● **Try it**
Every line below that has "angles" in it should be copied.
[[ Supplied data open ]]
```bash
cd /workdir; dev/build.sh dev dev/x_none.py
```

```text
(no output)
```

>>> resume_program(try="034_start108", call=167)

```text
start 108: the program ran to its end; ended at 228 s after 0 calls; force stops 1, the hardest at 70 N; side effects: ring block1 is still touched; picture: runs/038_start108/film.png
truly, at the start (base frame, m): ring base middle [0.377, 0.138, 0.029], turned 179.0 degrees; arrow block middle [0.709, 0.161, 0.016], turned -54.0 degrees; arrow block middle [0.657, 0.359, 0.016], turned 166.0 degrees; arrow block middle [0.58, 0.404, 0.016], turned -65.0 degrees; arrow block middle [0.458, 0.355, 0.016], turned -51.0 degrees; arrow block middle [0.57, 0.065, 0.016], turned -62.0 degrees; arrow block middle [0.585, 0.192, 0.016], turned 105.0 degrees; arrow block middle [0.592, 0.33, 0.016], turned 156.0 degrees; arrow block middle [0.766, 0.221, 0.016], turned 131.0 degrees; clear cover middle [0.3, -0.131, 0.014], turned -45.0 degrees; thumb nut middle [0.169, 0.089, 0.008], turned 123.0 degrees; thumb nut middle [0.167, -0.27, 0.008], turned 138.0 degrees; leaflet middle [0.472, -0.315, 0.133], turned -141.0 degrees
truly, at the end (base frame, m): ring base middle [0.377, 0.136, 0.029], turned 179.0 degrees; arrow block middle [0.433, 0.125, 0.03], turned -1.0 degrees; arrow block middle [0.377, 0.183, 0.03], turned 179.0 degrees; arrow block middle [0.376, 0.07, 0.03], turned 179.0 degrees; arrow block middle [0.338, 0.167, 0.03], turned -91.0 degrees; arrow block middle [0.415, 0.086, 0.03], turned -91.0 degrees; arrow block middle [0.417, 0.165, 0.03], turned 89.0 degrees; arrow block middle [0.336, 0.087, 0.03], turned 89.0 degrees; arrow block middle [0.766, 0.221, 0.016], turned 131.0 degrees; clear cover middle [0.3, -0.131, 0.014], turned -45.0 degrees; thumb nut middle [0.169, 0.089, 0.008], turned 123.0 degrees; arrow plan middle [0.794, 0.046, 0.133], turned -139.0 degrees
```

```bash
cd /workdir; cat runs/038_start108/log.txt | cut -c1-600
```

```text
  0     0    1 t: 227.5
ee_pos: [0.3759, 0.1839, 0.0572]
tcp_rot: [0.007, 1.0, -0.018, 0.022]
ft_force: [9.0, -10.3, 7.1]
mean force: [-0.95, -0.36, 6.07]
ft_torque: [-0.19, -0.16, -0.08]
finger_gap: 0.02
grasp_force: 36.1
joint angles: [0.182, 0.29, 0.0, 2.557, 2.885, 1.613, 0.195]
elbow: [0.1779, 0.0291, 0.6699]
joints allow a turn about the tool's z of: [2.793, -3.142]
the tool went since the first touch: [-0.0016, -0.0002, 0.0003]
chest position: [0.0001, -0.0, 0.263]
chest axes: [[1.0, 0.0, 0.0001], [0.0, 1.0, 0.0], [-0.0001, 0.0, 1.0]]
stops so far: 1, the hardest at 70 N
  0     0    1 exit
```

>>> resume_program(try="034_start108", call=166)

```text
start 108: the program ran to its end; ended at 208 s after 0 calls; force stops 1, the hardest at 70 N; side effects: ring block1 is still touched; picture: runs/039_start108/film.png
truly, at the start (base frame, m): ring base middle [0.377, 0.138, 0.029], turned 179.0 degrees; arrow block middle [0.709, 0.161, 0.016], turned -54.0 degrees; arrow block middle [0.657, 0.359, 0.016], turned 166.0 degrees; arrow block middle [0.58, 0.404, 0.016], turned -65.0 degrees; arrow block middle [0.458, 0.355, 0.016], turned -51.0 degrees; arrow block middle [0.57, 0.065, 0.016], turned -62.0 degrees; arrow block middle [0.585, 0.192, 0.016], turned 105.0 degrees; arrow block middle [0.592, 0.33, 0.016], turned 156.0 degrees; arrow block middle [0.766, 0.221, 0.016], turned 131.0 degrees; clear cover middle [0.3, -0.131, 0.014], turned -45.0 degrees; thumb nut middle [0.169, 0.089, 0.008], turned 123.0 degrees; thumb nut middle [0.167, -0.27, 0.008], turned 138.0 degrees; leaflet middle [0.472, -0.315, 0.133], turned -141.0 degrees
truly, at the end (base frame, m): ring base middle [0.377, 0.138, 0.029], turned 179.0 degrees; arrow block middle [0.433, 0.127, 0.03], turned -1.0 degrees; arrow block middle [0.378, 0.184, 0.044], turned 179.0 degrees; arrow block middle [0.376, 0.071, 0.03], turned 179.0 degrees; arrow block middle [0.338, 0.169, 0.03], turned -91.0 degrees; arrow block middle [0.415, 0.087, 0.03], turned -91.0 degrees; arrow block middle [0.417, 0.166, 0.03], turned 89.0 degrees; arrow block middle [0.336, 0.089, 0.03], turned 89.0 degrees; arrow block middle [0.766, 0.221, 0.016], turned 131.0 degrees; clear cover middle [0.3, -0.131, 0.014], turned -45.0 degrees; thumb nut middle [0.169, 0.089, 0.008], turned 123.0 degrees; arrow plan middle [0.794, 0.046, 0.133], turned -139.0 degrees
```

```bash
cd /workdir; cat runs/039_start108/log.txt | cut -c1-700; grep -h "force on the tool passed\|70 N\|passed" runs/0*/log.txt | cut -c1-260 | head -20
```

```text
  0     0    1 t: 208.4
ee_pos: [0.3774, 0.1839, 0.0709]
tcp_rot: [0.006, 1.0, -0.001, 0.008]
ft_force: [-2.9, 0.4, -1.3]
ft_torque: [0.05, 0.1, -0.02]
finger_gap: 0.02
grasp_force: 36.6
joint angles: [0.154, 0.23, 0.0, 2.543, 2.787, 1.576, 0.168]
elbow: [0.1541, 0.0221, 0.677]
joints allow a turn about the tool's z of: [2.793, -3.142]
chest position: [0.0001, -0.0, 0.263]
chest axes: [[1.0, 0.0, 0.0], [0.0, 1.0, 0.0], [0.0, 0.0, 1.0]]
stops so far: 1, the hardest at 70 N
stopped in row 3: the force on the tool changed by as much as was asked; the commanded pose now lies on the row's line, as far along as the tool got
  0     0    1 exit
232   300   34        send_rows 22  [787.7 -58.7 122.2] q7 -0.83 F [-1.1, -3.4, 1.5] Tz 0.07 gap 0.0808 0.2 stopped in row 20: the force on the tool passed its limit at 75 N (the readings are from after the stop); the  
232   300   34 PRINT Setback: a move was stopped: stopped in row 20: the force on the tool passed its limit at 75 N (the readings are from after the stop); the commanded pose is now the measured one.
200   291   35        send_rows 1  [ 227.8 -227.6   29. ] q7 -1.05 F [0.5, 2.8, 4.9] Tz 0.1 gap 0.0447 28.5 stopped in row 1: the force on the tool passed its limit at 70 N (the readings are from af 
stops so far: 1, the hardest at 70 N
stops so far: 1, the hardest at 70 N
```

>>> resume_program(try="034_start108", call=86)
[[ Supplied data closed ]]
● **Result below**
joint angles: [0.182, 0.29, 0.0, 2.557, 2.885, 1.613, 0.195]
joint angles: [0.154, 0.23, 0.0, 2.543, 2.787, 1.576, 0.168]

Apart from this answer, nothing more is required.